Ill-considered use of messaging apps and social media has proven to be yet another wildlife criminal’s downfall.

mobile phone

Thirty-eight year old Mark Bond, of Westwood Road, Maidstone, was found guilty of killing a fallow deer and causing unnecessary suffering to a dog after a trial at Maidstone Magistrates Court. Among the evidence offered at the trial were video and voice notes sent via WhatsApp. These included one where he told friends: “That bitch is the best lamping dog I’ve seen in my life. She’s an all-rounder. She killed a fox in minutes and got three foxes in an hour. She is unbelievable.” In another he claimed that his dog had taken a deer and that he would be “eating venison for a week”.  

Bond’s WhatsApp messages were found as part of a separate animal cruelty investigation which involved  a number of offences against horses, including the abuse of an eight month-old pony at Appleby horse fair. 

Terrier cruelty

The cruelty charges related to a badly bitten terrier, for which Mr Bond did not seek veterinary attention. 
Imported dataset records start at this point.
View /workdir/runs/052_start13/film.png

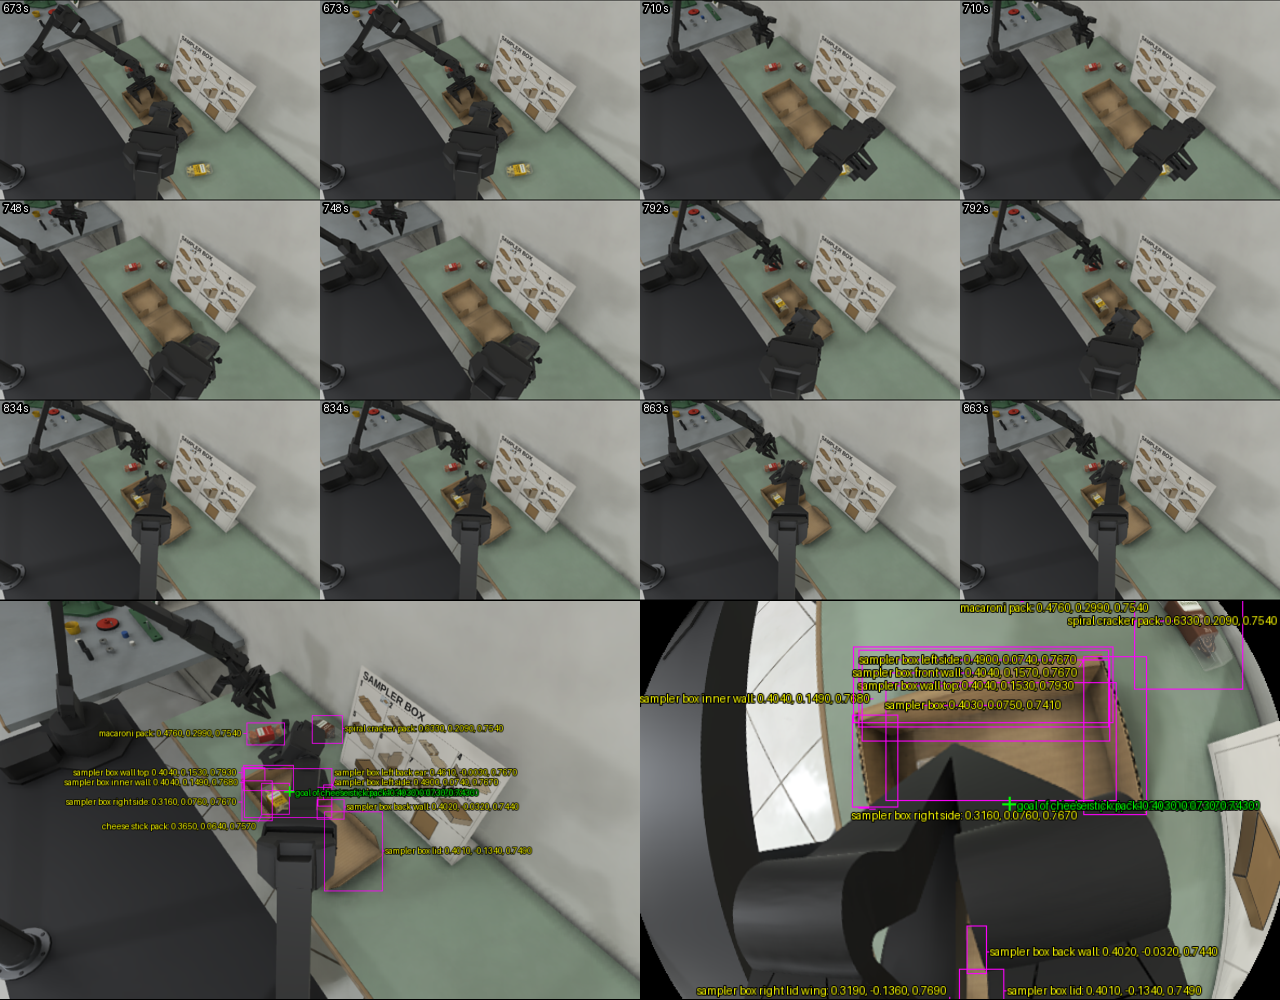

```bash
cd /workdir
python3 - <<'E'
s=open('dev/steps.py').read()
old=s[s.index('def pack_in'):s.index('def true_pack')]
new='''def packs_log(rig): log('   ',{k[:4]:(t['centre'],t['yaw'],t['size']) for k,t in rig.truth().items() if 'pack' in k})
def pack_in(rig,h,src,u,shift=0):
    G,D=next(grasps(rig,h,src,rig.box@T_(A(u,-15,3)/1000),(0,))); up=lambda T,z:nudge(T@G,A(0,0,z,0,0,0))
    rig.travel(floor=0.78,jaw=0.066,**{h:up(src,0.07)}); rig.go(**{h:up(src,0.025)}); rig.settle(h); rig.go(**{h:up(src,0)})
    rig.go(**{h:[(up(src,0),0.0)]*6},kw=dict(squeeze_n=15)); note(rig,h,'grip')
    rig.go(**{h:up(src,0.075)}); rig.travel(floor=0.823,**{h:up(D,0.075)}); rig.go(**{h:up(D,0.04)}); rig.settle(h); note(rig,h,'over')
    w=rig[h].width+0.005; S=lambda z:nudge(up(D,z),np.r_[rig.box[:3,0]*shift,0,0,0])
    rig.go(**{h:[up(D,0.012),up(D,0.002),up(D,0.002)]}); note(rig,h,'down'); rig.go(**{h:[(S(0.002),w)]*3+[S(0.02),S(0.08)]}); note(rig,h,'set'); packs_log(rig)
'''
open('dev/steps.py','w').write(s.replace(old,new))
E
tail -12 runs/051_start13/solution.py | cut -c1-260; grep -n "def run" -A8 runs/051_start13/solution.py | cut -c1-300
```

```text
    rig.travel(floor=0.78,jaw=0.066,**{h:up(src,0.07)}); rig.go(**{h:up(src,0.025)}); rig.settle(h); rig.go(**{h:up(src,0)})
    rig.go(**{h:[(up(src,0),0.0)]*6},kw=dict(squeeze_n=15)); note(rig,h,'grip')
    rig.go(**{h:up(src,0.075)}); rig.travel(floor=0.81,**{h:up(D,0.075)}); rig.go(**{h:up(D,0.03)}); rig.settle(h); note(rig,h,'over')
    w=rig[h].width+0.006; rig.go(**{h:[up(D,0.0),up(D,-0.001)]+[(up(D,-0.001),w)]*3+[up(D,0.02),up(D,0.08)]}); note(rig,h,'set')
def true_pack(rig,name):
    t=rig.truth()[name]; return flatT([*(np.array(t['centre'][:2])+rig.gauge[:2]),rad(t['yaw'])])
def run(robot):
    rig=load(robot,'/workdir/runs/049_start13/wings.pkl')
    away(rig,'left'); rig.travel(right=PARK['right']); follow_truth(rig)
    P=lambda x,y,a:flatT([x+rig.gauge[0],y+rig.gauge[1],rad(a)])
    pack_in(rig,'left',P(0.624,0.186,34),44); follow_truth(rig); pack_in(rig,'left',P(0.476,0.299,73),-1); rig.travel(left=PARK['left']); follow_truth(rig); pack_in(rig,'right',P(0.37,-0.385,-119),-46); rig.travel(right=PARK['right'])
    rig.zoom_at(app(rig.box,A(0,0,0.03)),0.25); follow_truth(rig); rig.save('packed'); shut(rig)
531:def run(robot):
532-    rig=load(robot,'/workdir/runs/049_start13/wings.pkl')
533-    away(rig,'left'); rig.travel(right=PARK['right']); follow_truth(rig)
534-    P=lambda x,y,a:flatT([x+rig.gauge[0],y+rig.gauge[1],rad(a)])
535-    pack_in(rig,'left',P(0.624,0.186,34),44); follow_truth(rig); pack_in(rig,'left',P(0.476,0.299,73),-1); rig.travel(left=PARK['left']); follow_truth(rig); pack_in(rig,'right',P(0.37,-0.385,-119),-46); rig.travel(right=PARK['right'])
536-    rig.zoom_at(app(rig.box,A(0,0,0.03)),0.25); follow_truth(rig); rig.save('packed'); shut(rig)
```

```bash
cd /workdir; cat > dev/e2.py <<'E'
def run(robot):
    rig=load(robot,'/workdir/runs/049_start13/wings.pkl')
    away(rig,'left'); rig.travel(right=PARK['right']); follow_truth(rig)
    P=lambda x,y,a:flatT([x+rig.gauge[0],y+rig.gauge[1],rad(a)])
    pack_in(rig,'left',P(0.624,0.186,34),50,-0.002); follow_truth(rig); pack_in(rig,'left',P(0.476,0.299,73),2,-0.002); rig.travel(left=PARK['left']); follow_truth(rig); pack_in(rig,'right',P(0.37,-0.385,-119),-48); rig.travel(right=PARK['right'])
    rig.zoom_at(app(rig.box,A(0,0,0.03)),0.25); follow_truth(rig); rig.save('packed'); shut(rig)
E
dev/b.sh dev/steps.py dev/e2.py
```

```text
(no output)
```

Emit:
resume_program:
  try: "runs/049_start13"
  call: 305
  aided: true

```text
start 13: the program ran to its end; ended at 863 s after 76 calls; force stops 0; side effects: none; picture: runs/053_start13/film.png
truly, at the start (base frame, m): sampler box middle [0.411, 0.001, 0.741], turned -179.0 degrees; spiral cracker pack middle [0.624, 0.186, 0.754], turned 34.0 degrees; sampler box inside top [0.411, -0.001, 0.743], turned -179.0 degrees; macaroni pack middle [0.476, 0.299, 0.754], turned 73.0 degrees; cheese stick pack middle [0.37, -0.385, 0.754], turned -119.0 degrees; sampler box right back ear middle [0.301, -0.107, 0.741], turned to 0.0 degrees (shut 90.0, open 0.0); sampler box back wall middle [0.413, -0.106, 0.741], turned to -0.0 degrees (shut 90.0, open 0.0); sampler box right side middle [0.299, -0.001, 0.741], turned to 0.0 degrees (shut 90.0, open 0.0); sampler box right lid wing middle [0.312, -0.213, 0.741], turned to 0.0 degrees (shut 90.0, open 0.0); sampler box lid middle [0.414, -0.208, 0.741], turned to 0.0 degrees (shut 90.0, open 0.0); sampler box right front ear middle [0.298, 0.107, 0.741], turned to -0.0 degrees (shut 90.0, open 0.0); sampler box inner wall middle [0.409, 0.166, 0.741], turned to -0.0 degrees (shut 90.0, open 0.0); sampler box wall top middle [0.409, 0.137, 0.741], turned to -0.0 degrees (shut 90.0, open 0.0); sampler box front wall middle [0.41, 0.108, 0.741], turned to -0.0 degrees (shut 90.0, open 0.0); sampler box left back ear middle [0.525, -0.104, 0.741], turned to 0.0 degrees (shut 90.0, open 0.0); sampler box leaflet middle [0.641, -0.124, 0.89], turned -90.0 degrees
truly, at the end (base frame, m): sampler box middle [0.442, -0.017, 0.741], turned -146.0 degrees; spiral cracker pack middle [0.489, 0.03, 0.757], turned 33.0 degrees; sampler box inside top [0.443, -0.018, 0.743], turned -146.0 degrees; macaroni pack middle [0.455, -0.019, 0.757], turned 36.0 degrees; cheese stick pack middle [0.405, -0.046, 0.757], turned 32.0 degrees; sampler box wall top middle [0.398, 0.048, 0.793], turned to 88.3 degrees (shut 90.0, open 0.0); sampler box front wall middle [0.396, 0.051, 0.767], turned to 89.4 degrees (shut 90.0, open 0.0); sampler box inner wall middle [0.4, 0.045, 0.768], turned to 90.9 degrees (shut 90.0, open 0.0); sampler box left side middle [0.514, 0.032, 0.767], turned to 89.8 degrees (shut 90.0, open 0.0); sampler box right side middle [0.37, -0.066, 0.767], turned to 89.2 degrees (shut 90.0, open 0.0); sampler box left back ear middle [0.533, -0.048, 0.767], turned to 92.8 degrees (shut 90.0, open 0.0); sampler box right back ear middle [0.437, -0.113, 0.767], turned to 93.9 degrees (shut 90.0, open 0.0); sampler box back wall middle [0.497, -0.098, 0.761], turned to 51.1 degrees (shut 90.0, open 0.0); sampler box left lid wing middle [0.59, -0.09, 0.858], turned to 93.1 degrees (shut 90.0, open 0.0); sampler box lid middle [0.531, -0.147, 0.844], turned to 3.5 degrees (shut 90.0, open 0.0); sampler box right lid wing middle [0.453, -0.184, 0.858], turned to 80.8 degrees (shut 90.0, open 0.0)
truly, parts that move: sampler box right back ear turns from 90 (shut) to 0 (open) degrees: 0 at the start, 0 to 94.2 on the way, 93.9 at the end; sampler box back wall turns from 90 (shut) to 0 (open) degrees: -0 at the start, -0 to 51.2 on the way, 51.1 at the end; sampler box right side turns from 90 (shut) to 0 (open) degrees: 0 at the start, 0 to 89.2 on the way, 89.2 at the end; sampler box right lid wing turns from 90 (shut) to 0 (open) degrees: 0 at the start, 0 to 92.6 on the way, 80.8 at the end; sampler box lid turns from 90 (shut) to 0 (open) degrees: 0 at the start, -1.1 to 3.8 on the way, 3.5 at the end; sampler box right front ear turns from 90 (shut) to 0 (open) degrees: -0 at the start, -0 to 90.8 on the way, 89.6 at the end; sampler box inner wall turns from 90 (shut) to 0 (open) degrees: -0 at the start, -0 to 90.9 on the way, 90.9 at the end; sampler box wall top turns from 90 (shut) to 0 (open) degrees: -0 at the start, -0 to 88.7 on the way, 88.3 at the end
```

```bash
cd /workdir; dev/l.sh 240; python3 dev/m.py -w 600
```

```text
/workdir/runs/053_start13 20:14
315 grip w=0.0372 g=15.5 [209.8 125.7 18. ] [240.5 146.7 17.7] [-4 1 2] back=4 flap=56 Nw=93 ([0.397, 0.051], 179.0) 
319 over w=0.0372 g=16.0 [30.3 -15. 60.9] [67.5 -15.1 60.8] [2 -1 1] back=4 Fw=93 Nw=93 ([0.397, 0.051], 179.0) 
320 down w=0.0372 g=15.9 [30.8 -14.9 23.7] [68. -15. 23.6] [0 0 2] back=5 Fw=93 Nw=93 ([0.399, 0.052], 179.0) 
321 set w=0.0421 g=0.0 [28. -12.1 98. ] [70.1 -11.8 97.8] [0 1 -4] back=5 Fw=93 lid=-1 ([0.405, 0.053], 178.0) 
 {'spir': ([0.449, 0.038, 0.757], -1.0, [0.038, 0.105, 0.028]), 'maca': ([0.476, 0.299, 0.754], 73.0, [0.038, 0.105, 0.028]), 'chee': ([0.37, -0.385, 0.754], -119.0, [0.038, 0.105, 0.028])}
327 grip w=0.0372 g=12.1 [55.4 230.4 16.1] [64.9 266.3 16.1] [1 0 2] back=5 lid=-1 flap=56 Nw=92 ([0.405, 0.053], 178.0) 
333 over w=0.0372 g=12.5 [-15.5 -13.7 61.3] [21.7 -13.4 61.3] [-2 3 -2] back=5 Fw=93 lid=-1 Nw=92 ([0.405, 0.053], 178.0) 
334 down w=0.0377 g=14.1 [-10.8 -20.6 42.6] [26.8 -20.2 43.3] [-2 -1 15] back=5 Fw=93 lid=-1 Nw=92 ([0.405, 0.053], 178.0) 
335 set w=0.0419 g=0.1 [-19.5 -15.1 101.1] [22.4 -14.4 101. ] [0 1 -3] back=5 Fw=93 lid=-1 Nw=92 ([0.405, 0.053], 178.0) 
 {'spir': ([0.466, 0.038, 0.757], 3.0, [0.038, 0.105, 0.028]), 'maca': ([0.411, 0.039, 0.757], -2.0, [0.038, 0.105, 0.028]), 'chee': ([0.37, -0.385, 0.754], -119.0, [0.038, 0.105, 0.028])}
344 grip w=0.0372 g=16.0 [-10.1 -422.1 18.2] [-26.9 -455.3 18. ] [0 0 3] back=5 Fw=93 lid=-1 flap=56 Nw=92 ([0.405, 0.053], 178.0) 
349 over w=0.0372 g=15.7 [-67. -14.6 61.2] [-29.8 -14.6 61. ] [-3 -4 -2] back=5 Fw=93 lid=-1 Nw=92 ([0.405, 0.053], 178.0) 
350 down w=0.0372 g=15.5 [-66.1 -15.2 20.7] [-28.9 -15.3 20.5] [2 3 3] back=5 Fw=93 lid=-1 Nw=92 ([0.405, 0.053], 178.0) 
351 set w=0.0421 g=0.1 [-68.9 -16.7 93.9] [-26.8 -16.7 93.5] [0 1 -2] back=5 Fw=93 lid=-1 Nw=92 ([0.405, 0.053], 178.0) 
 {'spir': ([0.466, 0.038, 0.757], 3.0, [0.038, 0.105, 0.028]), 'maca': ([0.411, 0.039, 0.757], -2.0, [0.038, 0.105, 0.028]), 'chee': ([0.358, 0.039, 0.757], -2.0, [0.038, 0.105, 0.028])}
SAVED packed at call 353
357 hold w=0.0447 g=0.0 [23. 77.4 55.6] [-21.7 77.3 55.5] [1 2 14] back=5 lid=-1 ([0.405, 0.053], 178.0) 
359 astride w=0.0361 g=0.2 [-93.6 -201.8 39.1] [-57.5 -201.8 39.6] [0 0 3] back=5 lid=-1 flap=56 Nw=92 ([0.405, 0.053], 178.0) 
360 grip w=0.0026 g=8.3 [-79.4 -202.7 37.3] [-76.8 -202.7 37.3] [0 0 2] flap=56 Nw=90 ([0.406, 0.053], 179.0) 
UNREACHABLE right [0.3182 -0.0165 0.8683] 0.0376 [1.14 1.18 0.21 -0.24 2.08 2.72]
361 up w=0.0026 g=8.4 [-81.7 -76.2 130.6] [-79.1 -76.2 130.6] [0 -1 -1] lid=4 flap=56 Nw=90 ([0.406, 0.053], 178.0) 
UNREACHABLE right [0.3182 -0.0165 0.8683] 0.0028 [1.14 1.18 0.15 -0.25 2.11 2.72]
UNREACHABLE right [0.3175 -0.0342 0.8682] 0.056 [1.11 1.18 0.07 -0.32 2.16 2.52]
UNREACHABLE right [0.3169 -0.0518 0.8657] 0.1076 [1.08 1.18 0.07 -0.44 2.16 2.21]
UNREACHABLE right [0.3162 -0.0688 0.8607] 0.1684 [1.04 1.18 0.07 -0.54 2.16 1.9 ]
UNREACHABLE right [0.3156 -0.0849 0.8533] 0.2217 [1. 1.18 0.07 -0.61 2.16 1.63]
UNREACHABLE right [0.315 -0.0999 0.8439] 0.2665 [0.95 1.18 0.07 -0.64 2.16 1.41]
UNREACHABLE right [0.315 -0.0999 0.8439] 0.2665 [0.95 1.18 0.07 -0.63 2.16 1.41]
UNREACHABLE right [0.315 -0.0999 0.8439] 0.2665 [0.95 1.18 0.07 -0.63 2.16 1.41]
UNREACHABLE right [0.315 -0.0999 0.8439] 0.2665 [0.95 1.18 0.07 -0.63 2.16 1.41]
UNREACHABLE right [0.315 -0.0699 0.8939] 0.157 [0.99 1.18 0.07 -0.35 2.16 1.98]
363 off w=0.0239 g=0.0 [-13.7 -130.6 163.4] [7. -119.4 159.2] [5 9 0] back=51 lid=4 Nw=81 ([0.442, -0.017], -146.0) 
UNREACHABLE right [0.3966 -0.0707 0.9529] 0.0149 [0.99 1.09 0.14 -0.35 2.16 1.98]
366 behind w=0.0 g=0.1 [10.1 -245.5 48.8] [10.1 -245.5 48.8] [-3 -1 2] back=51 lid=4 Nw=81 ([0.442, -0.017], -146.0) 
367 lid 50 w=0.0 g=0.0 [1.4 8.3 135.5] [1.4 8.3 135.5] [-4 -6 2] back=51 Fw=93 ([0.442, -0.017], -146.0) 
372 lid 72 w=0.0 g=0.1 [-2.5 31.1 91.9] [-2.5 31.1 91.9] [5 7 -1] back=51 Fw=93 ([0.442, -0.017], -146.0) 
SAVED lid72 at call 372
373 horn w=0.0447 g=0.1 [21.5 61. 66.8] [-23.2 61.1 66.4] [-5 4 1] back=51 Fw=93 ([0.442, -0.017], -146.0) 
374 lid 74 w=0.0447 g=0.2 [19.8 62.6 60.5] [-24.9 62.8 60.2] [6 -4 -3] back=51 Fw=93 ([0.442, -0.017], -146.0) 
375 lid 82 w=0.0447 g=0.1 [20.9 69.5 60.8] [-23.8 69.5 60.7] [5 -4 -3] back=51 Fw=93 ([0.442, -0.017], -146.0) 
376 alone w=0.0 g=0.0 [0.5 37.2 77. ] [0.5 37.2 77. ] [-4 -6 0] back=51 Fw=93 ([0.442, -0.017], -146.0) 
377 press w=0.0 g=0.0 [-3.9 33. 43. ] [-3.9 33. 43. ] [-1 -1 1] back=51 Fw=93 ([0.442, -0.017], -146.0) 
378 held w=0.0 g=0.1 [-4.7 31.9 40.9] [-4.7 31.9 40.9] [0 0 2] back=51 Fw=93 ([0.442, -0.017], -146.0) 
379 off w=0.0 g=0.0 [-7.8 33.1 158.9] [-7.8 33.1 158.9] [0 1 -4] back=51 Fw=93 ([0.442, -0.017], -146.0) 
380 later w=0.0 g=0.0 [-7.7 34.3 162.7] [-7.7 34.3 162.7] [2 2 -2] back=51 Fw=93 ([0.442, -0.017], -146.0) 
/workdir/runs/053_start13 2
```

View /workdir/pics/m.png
Mr Bond, who may now face a jail sentence, is not the first wildlife criminal to be caught out by the messaging app. Earlier this year three men in North East Scotland pleaded guilty to charges after police found WhatsApp messages arranging a hare coursing meet. Peter Anderson, Philip Starr and Phillip Wilson were originally spotted by local people who took down their car registration. Police then stopped them and seized their phones which were found to contain both the WhatsApp messages and a video filmed by Starr of a dog coursing a hare. They were sentenced to unpaid work and banned from keeping dogs.  

Foreign poachers also caught out

WhatsApp wildlife criminals are not restricted to the UK. Last year in India police officers, following a trail that began on WhatsApp, raided a house in the northern state of Meghalaya where they recovered four live pangolins, 44 kilograms of pangolin scales, a number of rare geckos and two elephant tusks.